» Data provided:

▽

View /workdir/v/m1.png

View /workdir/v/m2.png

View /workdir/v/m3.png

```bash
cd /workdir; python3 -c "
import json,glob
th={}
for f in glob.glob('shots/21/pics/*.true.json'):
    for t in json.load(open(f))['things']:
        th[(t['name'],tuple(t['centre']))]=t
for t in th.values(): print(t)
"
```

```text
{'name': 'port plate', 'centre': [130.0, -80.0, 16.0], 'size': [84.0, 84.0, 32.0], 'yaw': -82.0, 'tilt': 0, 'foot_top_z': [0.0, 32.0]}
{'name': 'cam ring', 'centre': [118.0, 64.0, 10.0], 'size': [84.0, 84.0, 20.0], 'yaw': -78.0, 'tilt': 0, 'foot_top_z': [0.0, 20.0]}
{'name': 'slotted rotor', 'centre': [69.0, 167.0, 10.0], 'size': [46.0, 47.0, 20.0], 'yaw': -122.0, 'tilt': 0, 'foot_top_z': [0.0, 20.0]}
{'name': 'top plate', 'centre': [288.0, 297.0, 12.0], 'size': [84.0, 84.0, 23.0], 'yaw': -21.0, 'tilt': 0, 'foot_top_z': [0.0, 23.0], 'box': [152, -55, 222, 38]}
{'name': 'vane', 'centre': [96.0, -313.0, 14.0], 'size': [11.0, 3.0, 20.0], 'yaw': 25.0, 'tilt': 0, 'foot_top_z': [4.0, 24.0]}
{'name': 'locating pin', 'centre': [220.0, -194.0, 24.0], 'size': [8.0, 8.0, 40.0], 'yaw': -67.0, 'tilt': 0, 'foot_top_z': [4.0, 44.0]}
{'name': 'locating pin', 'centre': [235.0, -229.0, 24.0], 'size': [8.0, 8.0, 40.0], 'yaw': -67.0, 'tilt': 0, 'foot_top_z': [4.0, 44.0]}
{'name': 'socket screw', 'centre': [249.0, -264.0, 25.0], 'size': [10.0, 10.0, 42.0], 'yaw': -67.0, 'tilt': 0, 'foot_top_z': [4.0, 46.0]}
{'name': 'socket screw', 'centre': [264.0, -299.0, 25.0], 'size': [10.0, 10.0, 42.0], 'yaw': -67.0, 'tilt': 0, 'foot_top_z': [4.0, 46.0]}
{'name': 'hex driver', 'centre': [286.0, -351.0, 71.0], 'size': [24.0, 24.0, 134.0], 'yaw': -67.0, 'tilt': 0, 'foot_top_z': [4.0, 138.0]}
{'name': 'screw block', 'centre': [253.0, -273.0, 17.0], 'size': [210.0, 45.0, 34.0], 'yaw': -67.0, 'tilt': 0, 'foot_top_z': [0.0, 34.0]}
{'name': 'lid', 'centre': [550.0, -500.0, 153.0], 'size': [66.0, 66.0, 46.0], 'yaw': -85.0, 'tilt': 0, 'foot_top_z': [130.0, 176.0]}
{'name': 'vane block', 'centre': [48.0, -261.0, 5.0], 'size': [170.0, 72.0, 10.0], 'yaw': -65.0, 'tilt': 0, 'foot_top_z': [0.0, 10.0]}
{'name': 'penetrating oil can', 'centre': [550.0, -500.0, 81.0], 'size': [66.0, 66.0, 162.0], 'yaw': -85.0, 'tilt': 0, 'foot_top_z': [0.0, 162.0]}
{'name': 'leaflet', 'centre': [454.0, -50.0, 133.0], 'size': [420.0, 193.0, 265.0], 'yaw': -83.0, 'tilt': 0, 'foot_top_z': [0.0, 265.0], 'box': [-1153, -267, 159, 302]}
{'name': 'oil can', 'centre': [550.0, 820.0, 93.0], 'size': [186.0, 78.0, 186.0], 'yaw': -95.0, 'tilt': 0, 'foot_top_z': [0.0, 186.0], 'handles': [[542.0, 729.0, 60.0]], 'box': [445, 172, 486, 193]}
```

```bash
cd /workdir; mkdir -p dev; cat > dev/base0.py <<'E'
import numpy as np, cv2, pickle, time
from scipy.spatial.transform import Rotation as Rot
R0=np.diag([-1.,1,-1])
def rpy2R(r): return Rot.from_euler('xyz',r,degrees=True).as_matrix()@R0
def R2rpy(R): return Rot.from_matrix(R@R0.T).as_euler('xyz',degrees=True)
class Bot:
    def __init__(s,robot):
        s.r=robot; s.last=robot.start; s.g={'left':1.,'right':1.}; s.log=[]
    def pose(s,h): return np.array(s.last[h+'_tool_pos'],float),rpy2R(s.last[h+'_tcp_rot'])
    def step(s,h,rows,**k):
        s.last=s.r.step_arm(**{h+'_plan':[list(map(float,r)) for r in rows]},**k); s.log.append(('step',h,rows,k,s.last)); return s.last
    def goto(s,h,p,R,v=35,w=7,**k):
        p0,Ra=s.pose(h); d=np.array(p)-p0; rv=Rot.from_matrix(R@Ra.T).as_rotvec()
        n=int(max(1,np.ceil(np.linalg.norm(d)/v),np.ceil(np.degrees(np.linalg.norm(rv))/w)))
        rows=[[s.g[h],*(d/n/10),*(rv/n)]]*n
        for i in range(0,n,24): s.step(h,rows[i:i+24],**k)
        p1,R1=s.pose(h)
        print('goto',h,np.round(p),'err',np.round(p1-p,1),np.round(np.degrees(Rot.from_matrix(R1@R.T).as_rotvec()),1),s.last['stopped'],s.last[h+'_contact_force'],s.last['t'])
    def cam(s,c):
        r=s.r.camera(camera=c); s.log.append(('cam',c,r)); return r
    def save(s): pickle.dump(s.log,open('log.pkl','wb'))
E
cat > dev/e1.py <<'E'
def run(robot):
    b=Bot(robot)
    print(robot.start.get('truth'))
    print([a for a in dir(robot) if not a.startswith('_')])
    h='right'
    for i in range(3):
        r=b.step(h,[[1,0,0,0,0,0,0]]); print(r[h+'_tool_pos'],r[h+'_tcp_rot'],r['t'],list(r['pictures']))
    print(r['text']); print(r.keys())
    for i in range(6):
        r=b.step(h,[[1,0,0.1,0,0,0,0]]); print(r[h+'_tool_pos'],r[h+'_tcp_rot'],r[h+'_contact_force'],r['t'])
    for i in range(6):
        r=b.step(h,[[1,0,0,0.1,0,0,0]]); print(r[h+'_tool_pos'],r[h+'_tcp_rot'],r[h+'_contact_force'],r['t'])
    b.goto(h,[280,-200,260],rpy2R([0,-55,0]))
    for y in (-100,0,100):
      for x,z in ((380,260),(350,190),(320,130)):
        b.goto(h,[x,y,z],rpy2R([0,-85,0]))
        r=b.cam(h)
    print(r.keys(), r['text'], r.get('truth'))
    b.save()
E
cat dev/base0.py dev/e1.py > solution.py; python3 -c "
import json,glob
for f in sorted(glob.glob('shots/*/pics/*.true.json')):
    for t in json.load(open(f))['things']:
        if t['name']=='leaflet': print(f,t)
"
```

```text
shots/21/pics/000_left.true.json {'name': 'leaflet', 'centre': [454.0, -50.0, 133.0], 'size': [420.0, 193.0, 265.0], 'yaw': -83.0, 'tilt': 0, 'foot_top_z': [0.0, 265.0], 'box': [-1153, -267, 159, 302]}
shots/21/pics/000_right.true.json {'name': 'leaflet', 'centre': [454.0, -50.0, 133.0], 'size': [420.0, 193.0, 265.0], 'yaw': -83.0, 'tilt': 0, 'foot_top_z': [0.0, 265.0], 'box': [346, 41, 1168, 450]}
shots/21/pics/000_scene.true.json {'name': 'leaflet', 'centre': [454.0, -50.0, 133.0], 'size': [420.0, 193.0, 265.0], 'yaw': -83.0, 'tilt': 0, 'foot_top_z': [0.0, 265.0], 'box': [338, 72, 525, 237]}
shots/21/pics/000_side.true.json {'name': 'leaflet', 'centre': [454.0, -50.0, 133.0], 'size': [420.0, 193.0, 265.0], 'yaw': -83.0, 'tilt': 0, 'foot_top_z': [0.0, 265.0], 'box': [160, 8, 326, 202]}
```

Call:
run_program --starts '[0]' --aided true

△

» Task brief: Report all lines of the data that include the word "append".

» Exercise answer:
        s.last=s.r.step_arm(**{h+'_plan':[list(map(float,r)) for r in rows]},**k); s.log.append(('step',h,rows,k,s.last)); return s.last
        r=s.r.camera(camera=c); s.log.append(('cam',c,r)); return r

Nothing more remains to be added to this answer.